Fig 6. GP plays the major role in the destruction of the iBRB.

Fig 6

(A) Western blot analysis of VLP-ΔGP using an anti-GP antibody. Representative images of three independent experiments are shown. (B) TEM image of VLP-ΔGP. (C) Permeability and (D) TEER of the tri-culture iBRB model were measured 48 h after VLP-ΔGP, VLP-ΔGP + Avastin and VEGF treatment. TEER values were normalized to those of iBRB models themselves before EBO-VLP administration. The box and the whisker present the median ± percentiles (25–75%) and range, respectively. The fold change of permeability compared with iBRB model itself before EBO-VLP administration is presented as the mean ± standard deviation.
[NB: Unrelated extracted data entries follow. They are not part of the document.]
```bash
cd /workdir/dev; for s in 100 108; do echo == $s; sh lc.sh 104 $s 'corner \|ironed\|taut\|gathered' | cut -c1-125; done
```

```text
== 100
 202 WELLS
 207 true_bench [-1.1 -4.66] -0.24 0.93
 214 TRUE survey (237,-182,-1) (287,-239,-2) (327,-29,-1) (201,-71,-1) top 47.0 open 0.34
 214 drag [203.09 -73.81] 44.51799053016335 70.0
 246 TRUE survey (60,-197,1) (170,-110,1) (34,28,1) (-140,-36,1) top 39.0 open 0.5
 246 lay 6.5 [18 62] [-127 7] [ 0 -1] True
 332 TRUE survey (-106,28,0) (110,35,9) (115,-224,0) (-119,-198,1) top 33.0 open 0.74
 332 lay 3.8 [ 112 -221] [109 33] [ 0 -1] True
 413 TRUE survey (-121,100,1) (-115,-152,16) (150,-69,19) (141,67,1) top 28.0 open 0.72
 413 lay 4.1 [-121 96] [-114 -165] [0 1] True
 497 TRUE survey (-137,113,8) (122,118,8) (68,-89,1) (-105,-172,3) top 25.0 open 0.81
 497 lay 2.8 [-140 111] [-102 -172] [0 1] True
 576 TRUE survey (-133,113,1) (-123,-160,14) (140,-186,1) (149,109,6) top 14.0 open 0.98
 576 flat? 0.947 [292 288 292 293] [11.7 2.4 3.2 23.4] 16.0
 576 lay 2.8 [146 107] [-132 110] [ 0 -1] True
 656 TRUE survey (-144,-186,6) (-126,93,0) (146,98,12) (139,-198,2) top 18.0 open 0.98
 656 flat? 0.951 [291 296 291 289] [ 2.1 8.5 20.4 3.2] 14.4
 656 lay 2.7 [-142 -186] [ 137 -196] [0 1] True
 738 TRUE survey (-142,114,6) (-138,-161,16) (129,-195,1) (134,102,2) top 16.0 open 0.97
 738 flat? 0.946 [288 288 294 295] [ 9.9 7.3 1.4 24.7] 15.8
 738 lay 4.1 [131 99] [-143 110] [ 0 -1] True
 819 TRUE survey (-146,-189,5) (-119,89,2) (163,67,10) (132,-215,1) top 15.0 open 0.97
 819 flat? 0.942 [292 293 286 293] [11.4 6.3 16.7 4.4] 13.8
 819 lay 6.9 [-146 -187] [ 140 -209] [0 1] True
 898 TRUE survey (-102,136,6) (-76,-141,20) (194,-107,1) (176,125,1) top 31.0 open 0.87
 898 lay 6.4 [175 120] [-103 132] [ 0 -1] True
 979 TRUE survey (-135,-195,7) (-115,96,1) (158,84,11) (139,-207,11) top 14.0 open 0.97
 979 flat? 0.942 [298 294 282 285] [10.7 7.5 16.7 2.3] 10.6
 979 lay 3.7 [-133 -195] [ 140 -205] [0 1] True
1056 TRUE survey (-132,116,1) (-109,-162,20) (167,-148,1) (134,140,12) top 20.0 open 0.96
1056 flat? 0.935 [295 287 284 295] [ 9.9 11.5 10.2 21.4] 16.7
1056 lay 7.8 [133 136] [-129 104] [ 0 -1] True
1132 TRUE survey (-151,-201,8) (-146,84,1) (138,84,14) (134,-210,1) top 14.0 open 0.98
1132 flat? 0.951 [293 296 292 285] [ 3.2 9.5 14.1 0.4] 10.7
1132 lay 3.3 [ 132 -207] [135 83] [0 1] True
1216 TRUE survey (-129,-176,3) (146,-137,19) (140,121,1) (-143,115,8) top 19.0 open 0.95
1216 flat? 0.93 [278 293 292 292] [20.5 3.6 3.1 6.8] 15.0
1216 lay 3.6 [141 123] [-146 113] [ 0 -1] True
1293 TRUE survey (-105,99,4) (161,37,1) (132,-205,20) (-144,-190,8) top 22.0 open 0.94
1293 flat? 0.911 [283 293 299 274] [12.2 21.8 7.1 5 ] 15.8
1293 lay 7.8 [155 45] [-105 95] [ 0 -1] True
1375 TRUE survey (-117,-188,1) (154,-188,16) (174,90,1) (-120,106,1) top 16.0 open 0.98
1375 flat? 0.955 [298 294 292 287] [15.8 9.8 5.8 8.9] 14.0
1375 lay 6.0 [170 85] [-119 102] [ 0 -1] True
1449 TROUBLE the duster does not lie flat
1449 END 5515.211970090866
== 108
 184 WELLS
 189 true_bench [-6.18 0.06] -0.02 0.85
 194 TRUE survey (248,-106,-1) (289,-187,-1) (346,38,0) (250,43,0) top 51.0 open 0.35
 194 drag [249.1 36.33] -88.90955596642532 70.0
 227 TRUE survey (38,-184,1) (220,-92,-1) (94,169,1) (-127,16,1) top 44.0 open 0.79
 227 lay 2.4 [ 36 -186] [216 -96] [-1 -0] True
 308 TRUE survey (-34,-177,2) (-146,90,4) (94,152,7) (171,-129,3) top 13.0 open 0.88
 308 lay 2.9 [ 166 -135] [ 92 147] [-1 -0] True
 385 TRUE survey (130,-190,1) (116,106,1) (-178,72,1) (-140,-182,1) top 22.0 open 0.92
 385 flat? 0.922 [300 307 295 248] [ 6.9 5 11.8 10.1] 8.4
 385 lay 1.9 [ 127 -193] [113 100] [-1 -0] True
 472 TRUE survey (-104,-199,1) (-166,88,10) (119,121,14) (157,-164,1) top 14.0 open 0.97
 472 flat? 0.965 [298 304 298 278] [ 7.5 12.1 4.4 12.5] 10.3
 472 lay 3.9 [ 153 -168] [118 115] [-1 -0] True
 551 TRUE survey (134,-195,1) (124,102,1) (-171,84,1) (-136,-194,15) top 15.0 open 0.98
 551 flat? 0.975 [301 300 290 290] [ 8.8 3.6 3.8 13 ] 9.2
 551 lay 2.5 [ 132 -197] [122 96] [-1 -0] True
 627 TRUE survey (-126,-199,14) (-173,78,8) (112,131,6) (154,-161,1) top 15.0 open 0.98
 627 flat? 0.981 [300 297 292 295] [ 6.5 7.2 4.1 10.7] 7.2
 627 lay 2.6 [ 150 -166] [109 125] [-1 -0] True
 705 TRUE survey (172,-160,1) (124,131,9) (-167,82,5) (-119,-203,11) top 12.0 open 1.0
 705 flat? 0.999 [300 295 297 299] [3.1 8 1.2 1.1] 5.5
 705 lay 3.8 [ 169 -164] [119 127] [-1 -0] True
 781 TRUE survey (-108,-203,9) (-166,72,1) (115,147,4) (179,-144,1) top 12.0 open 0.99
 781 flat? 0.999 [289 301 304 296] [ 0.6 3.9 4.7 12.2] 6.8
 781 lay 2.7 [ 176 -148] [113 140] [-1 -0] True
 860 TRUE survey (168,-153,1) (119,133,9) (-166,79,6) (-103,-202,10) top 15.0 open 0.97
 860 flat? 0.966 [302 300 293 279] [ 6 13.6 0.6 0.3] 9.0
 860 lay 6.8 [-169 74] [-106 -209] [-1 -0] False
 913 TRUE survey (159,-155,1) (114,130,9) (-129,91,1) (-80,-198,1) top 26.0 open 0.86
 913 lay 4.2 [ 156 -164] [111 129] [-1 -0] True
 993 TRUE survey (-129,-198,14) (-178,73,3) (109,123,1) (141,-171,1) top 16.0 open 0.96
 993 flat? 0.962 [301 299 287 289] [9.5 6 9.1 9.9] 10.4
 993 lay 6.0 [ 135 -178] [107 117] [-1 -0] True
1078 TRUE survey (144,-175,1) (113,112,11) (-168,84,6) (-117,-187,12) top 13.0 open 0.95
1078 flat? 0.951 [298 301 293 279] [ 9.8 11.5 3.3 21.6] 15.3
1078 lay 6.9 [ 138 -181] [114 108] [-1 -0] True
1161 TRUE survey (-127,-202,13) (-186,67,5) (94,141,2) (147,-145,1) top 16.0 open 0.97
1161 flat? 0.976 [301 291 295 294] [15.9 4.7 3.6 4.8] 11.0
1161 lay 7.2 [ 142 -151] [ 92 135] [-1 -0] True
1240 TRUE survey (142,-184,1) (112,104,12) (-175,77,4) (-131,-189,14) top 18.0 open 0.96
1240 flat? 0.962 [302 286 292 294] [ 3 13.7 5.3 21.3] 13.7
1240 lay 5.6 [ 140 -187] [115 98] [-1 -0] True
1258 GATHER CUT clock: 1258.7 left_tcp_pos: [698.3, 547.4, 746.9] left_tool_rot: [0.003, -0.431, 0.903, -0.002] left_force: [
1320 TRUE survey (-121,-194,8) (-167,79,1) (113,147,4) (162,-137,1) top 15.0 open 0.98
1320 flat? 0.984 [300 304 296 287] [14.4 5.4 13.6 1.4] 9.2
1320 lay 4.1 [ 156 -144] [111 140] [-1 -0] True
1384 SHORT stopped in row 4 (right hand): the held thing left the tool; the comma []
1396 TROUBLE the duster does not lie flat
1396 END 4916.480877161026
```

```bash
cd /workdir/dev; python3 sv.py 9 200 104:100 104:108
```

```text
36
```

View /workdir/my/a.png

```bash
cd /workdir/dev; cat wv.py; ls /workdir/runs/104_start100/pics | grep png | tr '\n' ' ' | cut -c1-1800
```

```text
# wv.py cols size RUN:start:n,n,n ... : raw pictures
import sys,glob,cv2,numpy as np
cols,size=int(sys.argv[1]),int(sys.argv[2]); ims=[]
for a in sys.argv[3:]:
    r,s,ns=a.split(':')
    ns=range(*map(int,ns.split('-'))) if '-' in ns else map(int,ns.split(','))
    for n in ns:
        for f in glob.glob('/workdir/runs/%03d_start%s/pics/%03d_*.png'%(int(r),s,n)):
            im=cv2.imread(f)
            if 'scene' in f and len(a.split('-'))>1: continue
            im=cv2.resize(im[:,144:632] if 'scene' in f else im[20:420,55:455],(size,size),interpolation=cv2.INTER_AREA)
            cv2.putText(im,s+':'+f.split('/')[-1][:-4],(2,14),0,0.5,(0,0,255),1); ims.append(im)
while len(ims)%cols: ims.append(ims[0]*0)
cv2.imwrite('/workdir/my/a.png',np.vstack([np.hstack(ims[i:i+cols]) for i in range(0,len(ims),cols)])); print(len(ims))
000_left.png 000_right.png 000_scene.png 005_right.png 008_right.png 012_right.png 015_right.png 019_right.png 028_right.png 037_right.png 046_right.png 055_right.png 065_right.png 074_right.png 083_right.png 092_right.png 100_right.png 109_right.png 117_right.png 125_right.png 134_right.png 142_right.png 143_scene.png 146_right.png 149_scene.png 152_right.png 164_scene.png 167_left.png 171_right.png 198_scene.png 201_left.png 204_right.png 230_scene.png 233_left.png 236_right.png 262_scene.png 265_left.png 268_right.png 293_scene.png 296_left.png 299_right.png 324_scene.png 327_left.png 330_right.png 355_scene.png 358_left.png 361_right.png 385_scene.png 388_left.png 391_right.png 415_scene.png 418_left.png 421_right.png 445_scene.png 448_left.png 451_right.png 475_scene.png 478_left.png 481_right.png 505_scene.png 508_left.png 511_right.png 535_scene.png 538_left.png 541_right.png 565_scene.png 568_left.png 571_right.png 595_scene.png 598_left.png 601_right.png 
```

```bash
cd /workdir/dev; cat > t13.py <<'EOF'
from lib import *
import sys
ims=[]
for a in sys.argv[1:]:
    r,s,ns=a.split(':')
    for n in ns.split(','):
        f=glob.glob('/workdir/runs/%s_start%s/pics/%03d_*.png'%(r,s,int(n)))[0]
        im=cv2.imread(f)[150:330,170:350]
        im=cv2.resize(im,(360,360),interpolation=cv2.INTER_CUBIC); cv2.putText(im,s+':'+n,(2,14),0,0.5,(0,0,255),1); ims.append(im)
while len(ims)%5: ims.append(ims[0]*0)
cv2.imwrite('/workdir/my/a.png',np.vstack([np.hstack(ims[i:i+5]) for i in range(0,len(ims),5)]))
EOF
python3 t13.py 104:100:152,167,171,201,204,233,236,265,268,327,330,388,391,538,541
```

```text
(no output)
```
All values were determined in six independent experiments. (E) The expression of VEGF in HRP after VLP-ΔGP treatment, as quantified by ELISA. The horizontal dashed line marks the limit of detection of the assay. The results are presented as the means ± standard deviation of three independent experiments. (F) The expression of VEGF in HRP after EBOV VP40 and GP was expressed in HRPs. The horizontal dashed line marks the limit of detection of the assay. The results are presented as the means ± standard deviation of three independent experiments. Statistical analysis was performed using Student’s t test. *p < 0.05, **p < 0.01.